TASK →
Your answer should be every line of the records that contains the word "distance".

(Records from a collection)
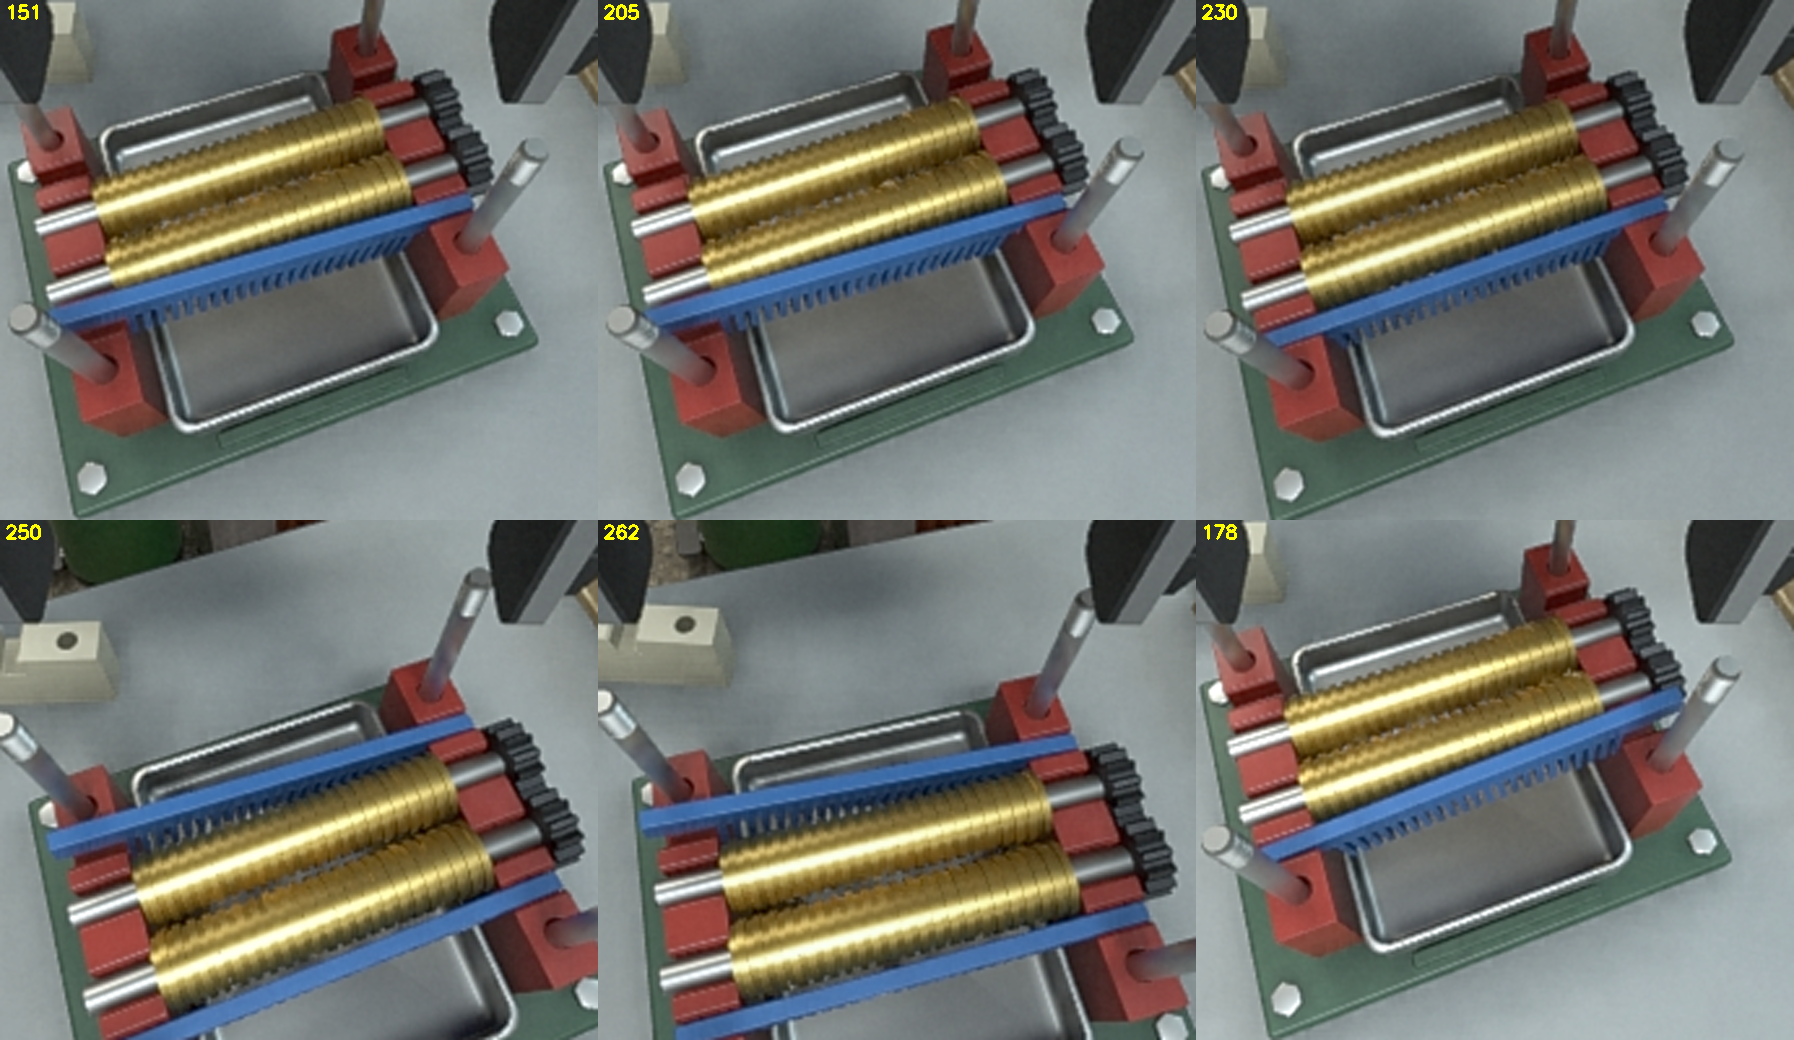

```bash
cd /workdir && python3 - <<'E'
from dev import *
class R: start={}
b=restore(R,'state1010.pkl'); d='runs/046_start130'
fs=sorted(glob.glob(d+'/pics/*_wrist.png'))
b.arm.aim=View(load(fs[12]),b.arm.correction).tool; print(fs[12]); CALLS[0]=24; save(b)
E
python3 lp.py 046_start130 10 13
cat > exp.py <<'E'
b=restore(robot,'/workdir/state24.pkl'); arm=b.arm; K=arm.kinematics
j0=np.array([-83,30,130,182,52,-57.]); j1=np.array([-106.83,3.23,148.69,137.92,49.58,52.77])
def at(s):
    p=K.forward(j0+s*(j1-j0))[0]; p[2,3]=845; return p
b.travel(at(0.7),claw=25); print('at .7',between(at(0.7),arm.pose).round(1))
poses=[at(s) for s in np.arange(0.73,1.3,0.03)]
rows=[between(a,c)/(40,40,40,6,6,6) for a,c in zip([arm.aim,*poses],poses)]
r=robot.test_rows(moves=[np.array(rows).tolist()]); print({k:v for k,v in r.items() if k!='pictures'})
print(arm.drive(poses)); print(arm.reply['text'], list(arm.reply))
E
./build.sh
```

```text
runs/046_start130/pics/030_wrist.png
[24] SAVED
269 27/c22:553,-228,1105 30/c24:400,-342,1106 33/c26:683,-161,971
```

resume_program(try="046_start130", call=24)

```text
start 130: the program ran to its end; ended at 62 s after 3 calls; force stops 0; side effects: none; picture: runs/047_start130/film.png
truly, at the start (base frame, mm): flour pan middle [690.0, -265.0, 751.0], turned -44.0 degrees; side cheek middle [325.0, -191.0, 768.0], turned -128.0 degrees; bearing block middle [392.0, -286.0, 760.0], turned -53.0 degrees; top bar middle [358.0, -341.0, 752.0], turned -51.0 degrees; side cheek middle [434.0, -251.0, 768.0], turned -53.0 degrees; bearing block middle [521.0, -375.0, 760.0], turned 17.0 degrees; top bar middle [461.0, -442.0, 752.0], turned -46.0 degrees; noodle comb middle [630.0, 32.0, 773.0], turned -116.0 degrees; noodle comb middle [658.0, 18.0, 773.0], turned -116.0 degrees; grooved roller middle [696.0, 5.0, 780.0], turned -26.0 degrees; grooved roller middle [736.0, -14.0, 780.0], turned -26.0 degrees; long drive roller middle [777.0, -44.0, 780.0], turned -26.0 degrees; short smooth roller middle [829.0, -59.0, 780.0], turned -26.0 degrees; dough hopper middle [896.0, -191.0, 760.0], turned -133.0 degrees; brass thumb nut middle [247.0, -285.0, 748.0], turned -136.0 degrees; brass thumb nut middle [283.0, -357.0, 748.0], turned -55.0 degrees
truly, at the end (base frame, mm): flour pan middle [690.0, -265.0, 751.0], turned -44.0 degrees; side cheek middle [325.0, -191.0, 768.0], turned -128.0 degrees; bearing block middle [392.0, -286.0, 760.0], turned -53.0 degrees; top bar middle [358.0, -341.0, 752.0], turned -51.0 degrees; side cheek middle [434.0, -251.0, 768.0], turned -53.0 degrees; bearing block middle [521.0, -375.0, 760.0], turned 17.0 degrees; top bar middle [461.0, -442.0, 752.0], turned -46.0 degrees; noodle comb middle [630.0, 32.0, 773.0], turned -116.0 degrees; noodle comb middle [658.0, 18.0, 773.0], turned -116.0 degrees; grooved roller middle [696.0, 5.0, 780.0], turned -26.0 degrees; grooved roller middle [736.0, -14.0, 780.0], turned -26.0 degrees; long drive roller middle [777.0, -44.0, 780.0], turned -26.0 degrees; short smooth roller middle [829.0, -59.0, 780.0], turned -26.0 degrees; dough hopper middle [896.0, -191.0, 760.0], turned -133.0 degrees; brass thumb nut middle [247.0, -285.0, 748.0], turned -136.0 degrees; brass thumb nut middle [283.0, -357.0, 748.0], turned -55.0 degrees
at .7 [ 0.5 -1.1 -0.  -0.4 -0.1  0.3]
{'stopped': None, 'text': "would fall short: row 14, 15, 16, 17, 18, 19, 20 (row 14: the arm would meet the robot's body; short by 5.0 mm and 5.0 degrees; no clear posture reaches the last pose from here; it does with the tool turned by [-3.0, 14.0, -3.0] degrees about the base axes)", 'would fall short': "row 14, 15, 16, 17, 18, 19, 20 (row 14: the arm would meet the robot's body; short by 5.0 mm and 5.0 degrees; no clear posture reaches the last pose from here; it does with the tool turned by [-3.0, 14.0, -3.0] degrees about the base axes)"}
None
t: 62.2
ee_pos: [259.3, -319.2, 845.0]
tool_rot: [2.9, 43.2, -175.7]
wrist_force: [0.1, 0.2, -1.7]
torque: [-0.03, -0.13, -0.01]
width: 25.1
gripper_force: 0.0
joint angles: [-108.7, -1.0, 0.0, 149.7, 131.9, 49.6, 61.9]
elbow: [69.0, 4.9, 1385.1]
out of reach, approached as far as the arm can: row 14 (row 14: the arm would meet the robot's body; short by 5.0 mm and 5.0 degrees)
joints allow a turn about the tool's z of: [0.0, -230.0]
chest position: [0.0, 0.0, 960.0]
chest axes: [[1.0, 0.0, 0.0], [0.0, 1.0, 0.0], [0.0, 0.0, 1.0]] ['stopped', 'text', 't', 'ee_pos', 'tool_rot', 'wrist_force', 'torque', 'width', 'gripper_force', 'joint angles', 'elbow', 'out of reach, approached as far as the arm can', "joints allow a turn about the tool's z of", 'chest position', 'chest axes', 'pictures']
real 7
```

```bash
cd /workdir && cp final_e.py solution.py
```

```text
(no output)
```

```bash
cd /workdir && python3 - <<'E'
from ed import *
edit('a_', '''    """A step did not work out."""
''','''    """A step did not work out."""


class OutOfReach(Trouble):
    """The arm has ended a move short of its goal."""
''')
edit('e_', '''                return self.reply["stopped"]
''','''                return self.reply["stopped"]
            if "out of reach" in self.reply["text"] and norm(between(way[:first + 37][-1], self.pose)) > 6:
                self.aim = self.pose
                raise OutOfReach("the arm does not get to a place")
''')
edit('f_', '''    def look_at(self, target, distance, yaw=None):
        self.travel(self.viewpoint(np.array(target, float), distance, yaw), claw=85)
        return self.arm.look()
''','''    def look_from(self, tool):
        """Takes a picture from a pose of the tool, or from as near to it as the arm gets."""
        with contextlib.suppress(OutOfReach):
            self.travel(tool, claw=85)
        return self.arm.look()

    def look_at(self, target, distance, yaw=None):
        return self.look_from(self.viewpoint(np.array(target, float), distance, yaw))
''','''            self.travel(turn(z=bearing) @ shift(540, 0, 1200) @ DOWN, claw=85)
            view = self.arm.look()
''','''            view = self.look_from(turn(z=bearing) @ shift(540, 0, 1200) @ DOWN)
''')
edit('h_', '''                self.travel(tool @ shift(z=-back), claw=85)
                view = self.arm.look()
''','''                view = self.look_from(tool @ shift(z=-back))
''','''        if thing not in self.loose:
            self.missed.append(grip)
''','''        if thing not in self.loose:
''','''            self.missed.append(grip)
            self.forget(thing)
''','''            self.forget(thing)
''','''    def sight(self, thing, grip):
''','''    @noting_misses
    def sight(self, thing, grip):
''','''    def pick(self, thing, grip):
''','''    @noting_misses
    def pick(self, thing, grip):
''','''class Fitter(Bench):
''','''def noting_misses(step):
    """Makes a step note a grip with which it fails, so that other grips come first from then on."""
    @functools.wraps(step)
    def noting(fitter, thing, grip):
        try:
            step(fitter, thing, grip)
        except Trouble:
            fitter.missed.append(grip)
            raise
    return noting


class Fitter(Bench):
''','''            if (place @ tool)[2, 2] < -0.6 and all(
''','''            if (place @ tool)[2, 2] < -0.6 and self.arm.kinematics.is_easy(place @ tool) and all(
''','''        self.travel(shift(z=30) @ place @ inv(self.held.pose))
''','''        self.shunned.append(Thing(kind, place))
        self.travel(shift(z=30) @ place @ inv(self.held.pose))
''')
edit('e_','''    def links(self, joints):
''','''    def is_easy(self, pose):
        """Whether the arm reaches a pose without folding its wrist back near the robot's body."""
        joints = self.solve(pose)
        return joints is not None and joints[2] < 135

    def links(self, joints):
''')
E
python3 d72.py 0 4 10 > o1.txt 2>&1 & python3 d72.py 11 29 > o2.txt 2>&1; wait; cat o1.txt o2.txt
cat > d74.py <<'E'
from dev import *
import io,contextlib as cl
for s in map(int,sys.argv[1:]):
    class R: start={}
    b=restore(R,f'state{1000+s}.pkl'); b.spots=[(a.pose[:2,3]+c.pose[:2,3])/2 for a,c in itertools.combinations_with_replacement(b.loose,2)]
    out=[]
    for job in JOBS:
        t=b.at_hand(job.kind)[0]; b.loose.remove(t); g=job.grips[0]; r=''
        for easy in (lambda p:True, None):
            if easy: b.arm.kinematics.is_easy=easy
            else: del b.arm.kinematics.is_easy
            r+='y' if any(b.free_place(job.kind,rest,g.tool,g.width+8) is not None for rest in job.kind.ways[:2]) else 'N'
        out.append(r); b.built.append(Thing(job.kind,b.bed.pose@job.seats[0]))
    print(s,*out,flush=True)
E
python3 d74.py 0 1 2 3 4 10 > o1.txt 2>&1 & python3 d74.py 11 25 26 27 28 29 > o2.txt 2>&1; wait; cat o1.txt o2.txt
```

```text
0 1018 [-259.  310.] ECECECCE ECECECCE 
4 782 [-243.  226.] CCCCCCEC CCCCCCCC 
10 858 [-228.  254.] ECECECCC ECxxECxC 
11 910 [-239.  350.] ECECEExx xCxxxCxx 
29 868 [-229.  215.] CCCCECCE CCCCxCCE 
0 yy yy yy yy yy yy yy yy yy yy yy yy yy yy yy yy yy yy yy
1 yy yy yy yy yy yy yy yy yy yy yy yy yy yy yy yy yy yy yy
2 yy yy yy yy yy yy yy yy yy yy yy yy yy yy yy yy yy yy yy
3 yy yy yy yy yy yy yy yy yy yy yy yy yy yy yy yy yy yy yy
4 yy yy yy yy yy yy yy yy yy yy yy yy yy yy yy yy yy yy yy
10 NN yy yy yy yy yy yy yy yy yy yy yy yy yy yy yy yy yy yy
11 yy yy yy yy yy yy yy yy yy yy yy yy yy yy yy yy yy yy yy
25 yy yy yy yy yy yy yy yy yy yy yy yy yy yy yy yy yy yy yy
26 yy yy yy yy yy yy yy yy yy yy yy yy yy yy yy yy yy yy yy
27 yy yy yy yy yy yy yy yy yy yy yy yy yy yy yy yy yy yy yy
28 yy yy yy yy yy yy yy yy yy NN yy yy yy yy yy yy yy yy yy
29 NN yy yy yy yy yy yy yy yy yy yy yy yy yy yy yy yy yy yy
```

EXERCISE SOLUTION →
edit('f_', '''    def look_at(self, target, distance, yaw=None):
        self.travel(self.viewpoint(np.array(target, float), distance, yaw), claw=85)
    def look_at(self, target, distance, yaw=None):
        return self.look_from(self.viewpoint(np.array(target, float), distance, yaw))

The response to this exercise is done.